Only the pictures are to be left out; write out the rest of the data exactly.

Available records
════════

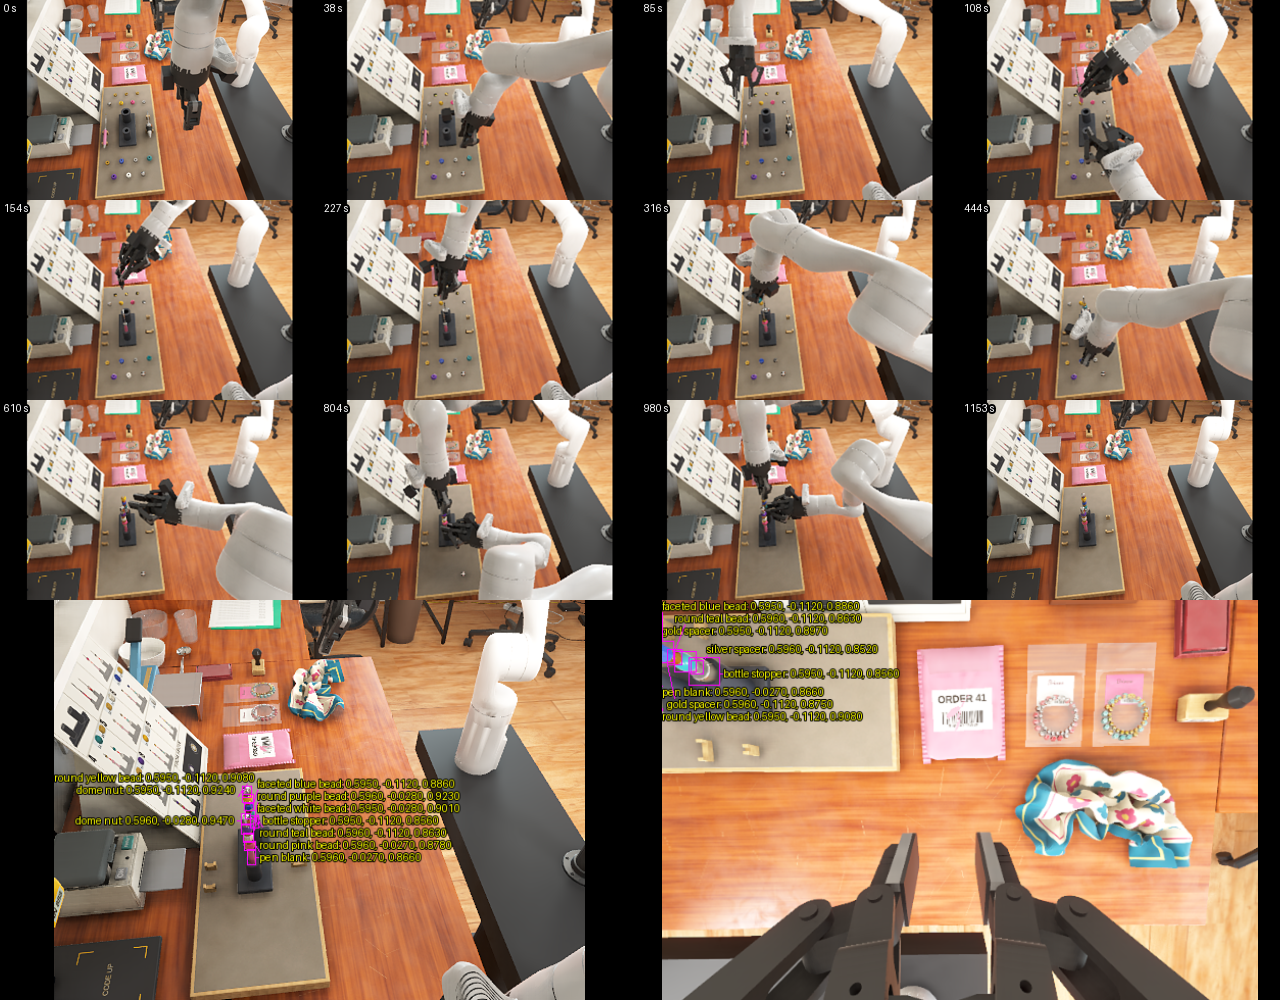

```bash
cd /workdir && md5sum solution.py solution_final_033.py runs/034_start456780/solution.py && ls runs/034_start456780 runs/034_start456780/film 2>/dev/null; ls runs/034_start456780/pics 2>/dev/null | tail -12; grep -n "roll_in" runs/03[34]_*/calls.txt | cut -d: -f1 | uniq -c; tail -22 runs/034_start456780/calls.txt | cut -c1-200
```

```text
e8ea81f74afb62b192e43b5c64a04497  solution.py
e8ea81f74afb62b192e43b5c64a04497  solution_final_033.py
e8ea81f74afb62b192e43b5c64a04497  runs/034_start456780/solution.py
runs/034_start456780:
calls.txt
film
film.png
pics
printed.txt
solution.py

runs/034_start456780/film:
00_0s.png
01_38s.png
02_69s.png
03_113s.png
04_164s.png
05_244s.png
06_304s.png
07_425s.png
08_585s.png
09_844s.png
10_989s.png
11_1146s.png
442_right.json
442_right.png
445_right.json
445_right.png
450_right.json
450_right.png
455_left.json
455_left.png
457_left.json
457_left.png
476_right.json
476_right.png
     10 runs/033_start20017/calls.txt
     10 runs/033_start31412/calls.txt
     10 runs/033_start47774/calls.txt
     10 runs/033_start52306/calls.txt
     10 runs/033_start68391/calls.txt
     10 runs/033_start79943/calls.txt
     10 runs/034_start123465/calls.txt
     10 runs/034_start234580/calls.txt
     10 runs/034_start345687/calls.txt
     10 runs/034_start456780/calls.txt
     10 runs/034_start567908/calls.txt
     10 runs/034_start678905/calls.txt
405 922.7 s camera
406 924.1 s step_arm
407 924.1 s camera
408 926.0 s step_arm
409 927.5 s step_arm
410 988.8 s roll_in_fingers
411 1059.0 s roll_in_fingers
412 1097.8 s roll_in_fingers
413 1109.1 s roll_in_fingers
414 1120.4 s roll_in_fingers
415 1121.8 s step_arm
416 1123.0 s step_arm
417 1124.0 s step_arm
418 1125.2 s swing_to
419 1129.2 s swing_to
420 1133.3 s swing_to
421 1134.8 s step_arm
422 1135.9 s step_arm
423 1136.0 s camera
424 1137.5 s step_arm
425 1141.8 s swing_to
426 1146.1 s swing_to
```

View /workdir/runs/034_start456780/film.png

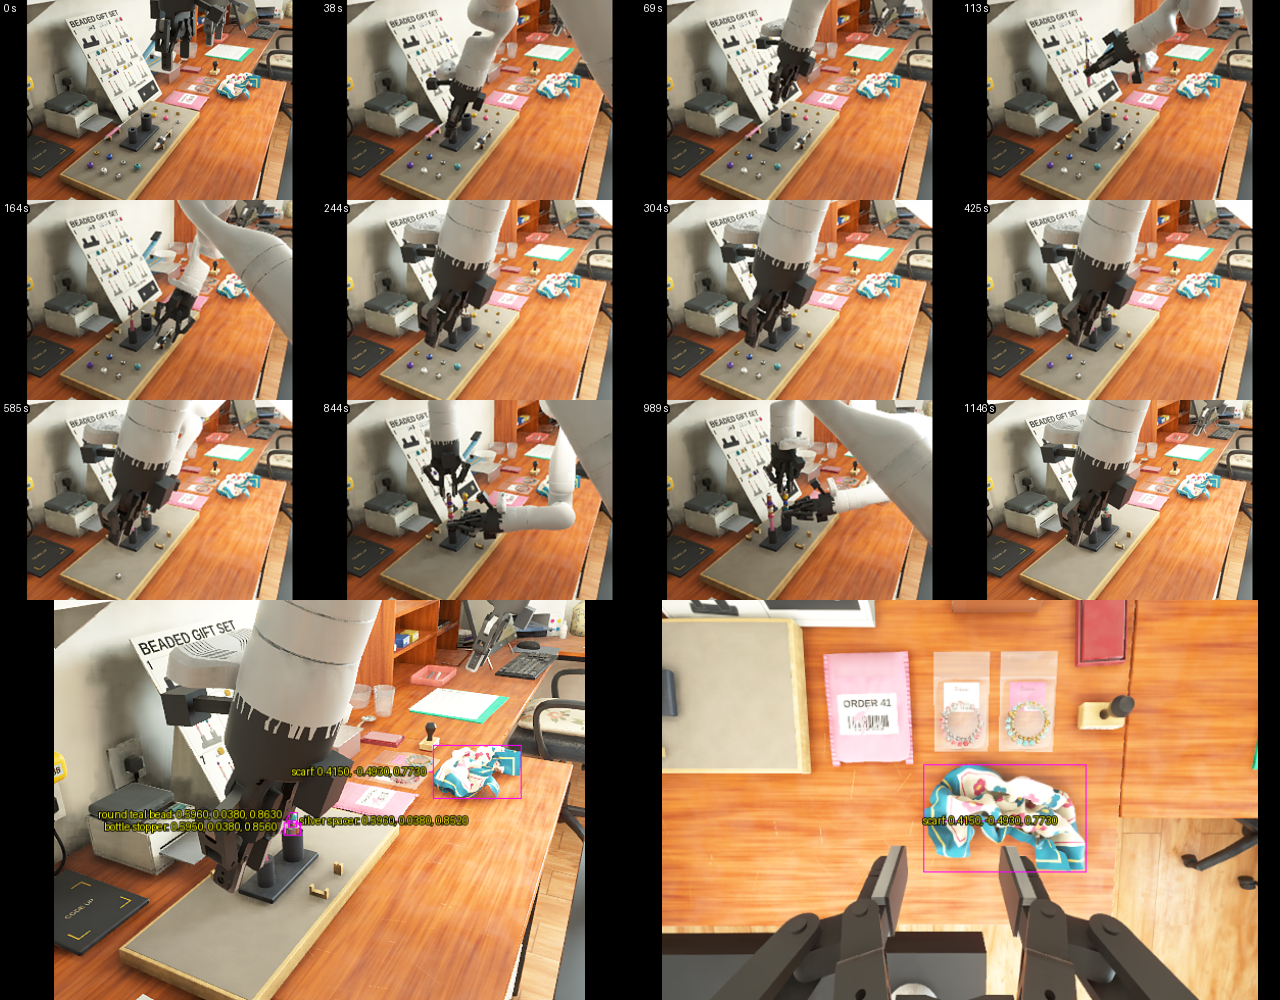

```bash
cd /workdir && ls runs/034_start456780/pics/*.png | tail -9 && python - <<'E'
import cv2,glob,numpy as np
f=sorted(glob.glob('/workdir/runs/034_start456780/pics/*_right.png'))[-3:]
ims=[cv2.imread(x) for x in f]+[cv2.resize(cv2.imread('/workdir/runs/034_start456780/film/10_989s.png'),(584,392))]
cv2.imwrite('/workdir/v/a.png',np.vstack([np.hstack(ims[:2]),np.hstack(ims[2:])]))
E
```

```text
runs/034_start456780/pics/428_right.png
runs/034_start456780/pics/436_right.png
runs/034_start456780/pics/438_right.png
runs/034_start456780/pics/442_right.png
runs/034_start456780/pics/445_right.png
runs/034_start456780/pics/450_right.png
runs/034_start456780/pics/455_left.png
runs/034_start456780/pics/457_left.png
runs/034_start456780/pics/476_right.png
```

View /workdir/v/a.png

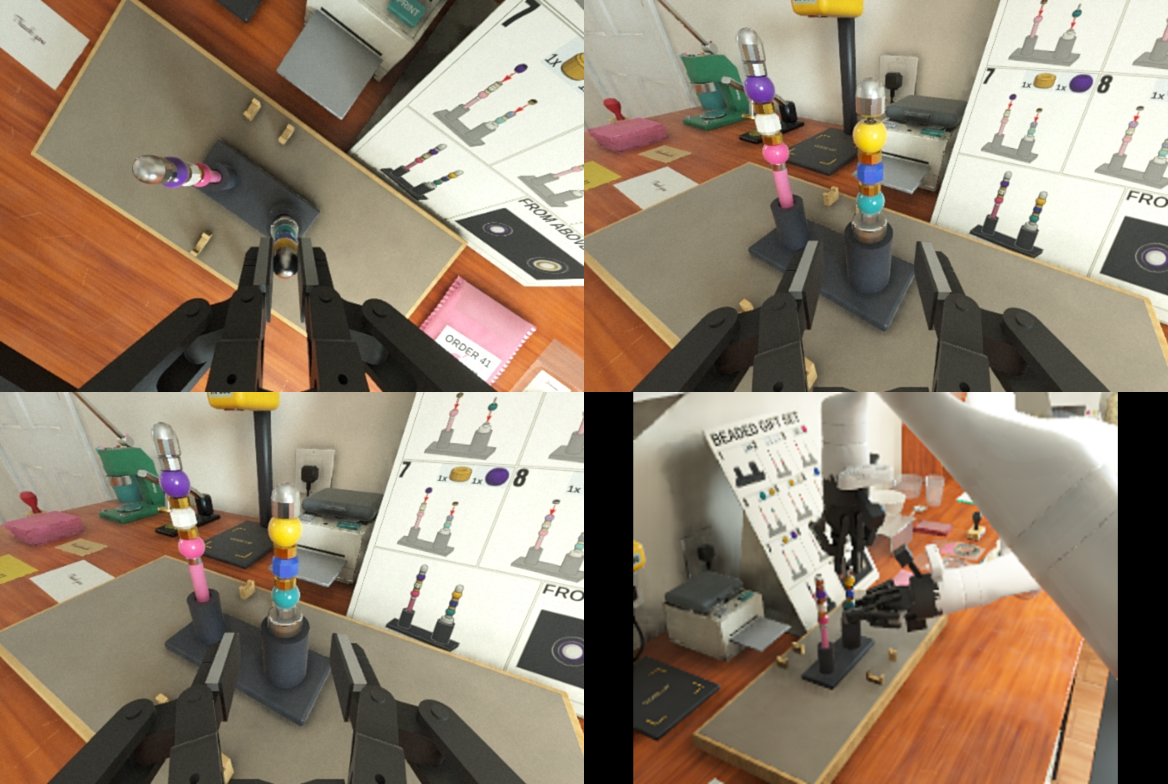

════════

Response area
```bash
cd /workdir && md5sum solution.py solution_final_033.py runs/034_start456780/solution.py && ls runs/034_start456780 runs/034_start456780/film 2>/dev/null; ls runs/034_start456780/pics 2>/dev/null | tail -12; grep -n "roll_in" runs/03[34]_*/calls.txt | cut -d: -f1 | uniq -c; tail -22 runs/034_start456780/calls.txt | cut -c1-200
```

```text
e8ea81f74afb62b192e43b5c64a04497  solution.py
e8ea81f74afb62b192e43b5c64a04497  solution_final_033.py
e8ea81f74afb62b192e43b5c64a04497  runs/034_start456780/solution.py
runs/034_start456780:
calls.txt
film
film.png
pics
printed.txt
solution.py

runs/034_start456780/film:
00_0s.png
01_38s.png
02_69s.png
03_113s.png
04_164s.png
05_244s.png
06_304s.png
07_425s.png
08_585s.png
09_844s.png
10_989s.png
11_1146s.png
442_right.json
442_right.png
445_right.json
445_right.png
450_right.json
450_right.png
455_left.json
455_left.png
457_left.json
457_left.png
476_right.json
476_right.png
     10 runs/033_start20017/calls.txt
     10 runs/033_start31412/calls.txt
     10 runs/033_start47774/calls.txt
     10 runs/033_start52306/calls.txt
     10 runs/033_start68391/calls.txt
     10 runs/033_start79943/calls.txt
     10 runs/034_start123465/calls.txt
     10 runs/034_start234580/calls.txt
     10 runs/034_start345687/calls.txt
     10 runs/034_start456780/calls.txt
     10 runs/034_start567908/calls.txt
     10 runs/034_start678905/calls.txt
405 922.7 s camera
406 924.1 s step_arm
407 924.1 s camera
408 926.0 s step_arm
409 927.5 s step_arm
410 988.8 s roll_in_fingers
411 1059.0 s roll_in_fingers
412 1097.8 s roll_in_fingers
413 1109.1 s roll_in_fingers
414 1120.4 s roll_in_fingers
415 1121.8 s step_arm
416 1123.0 s step_arm
417 1124.0 s step_arm
418 1125.2 s swing_to
419 1129.2 s swing_to
420 1133.3 s swing_to
421 1134.8 s step_arm
422 1135.9 s step_arm
423 1136.0 s camera
424 1137.5 s step_arm
425 1141.8 s swing_to
426 1146.1 s swing_to
```

View /workdir/runs/034_start456780/film.png


```bash
cd /workdir && ls runs/034_start456780/pics/*.png | tail -9 && python - <<'E'
import cv2,glob,numpy as np
f=sorted(glob.glob('/workdir/runs/034_start456780/pics/*_right.png'))[-3:]
ims=[cv2.imread(x) for x in f]+[cv2.resize(cv2.imread('/workdir/runs/034_start456780/film/10_989s.png'),(584,392))]
cv2.imwrite('/workdir/v/a.png',np.vstack([np.hstack(ims[:2]),np.hstack(ims[2:])]))
E
```

```text
runs/034_start456780/pics/428_right.png
runs/034_start456780/pics/436_right.png
runs/034_start456780/pics/438_right.png
runs/034_start456780/pics/442_right.png
runs/034_start456780/pics/445_right.png
runs/034_start456780/pics/450_right.png
runs/034_start456780/pics/455_left.png
runs/034_start456780/pics/457_left.png
runs/034_start456780/pics/476_right.png
```

View /workdir/v/a.png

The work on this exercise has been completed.